Davis actually has Buy recommendations on several of these stocks, and so his purpose is to point out where there may be opportunity for investment if there is a downdraft in the shares.

Autodesk (ADSK) could be picked up if it “drifts to $40,” he writes; the stock closed at $42.50 today.

Ansys (ANSS): “This is a super high-quality company with a lot of fans who seem very unlikely to let the shares drift too low before buying more.”

AspenTech (AZPN): “The stock might rest for a bit here, but we expect to see the stock nicely higher by year end.”

Salesforce.com (CRM): The first place “growth money” will go if investors get aggressive again — not now, but sometime around Q4, at the latest.
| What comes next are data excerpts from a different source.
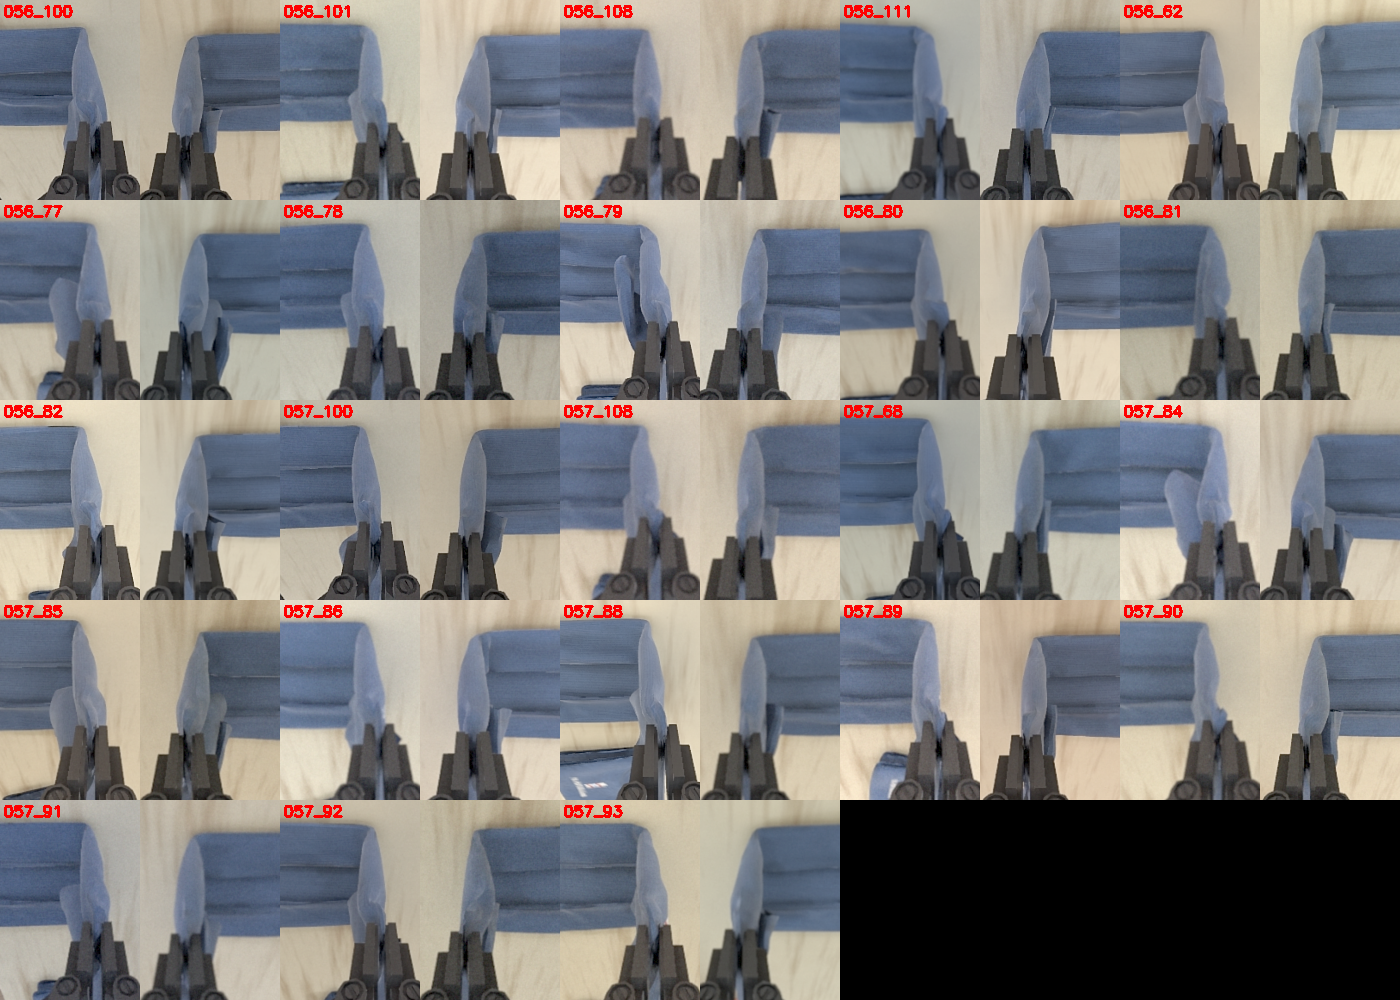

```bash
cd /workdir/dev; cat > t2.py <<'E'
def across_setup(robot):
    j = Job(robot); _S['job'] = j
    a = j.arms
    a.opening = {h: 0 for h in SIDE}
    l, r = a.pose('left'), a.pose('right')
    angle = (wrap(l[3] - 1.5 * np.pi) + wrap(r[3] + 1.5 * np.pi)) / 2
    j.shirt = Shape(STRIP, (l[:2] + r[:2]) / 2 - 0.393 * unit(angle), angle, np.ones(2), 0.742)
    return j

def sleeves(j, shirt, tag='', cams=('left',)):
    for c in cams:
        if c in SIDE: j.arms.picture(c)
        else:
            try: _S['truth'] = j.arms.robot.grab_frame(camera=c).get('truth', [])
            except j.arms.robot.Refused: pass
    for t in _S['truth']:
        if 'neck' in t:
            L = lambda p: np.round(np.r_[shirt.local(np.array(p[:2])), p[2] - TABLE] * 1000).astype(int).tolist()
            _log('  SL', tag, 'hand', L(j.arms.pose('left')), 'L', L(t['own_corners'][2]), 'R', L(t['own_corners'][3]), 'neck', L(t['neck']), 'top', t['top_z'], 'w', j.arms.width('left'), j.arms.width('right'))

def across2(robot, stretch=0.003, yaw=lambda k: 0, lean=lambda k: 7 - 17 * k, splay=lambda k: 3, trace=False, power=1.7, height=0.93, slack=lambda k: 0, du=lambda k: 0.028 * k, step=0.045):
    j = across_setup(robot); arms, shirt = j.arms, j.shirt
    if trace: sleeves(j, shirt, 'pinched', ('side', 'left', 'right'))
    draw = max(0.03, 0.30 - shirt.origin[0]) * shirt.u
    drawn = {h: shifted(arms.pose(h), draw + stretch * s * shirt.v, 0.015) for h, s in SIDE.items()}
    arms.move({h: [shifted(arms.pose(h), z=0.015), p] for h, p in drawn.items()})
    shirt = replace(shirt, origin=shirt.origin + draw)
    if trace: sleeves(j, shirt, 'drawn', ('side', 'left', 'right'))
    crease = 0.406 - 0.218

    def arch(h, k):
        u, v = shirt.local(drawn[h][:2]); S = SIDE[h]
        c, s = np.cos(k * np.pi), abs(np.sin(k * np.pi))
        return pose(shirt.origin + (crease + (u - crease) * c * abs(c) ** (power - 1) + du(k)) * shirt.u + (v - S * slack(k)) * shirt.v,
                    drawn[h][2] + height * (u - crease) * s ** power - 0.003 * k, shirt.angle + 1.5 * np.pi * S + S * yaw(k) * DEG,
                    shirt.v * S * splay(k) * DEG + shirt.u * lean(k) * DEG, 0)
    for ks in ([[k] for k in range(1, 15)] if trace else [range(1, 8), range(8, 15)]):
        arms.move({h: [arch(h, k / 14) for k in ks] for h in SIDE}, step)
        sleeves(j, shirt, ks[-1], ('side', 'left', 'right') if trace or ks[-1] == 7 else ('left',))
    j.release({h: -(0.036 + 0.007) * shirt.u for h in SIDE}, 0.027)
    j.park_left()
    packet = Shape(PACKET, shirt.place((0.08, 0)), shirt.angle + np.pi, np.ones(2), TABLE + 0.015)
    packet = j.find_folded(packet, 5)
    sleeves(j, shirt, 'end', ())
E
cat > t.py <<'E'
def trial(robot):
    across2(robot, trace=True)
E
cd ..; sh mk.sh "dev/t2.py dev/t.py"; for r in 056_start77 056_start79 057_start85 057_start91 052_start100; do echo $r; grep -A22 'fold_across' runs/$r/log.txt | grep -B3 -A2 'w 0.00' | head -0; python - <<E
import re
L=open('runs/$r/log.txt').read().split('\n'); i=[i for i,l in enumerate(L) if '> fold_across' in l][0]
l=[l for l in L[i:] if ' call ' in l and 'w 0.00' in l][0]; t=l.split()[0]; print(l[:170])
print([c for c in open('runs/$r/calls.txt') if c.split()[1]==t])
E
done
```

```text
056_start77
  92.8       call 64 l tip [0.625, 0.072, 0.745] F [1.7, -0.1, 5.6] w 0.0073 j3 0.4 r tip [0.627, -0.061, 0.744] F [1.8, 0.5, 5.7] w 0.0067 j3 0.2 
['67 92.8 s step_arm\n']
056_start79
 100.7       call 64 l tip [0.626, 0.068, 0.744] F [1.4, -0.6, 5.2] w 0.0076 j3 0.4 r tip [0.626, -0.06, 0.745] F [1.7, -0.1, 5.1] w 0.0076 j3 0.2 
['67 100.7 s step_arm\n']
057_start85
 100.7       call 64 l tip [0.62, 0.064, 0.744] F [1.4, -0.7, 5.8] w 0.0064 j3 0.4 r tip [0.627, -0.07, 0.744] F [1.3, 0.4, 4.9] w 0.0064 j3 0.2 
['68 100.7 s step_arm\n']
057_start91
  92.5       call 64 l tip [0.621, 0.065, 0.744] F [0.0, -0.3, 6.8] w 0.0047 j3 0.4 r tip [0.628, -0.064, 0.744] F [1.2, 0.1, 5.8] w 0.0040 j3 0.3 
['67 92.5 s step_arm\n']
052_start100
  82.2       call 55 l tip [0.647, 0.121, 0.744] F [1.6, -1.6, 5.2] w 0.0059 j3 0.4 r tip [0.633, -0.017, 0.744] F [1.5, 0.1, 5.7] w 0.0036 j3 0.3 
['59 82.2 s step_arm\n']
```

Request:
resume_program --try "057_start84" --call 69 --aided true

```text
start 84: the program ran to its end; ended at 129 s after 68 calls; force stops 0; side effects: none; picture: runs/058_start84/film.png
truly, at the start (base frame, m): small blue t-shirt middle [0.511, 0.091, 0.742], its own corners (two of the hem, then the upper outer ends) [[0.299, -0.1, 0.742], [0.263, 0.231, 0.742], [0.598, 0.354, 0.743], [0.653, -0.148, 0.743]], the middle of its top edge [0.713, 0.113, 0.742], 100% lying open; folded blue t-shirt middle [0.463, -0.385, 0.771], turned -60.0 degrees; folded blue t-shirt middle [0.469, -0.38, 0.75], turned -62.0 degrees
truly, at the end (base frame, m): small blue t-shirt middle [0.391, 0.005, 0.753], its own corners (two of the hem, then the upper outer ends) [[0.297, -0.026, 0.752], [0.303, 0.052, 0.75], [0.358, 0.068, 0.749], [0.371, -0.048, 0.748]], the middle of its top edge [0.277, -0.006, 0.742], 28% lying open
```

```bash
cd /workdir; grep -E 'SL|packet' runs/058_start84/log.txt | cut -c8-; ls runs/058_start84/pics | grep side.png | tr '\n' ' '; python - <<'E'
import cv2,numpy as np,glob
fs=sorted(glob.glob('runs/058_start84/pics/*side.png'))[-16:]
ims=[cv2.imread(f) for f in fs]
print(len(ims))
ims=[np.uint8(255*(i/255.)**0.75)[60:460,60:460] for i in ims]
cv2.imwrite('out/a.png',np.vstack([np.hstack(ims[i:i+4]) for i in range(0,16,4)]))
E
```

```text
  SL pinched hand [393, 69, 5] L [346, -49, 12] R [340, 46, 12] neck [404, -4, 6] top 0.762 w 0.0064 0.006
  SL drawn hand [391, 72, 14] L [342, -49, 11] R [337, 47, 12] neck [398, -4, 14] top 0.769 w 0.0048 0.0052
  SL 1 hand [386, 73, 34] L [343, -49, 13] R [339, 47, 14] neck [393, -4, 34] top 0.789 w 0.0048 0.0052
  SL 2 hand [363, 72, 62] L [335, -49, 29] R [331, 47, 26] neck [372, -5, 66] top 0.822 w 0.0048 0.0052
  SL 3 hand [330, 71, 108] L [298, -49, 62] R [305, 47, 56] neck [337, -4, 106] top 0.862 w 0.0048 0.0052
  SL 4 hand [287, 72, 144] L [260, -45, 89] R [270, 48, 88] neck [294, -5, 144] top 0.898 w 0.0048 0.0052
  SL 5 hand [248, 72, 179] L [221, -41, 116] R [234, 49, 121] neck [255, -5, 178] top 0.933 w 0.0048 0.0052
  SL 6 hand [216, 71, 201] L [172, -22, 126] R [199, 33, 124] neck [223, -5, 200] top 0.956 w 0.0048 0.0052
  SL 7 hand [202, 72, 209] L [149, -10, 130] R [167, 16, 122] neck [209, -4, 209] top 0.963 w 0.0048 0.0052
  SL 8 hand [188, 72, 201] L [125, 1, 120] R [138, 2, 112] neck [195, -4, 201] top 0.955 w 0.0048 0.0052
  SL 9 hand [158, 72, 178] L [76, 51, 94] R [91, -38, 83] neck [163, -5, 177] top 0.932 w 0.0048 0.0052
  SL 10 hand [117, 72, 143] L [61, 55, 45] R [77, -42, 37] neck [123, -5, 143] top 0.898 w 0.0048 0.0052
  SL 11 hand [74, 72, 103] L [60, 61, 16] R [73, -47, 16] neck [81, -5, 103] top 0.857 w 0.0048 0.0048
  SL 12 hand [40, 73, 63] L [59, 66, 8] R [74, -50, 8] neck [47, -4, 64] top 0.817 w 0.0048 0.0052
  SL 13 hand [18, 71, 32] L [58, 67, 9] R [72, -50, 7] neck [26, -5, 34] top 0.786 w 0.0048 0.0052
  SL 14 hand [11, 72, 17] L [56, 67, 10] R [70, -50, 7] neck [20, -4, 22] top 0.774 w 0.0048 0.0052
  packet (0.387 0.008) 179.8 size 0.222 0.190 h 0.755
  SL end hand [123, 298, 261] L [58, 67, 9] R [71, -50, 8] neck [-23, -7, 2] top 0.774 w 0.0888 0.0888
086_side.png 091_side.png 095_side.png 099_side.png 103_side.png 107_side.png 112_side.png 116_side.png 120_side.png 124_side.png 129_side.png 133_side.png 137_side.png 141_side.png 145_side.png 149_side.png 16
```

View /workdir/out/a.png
Constant Contact (CTCT): “The stock is in a vicious cycle in which investors assume that the stock is “telling them something” when that is not likely the case. Once the selling is done, we expect shares to move higher, eventually on their way to $40+.”

Other names he likes include Descartes (DSGX), Bottomline (EPAY), Lionbridge (LIOX), Nuance (NUAN), Oracle (ORCL), Pegasystems (PEGA), Parametric (PMTC), SPS Commerce (SPSC), Monotype (TYPE), and Ultimate Software (ULTI).

Davis has Hold ratings on NetSuite (N), Intuit (INTU), and SuccessFactors (SFSF).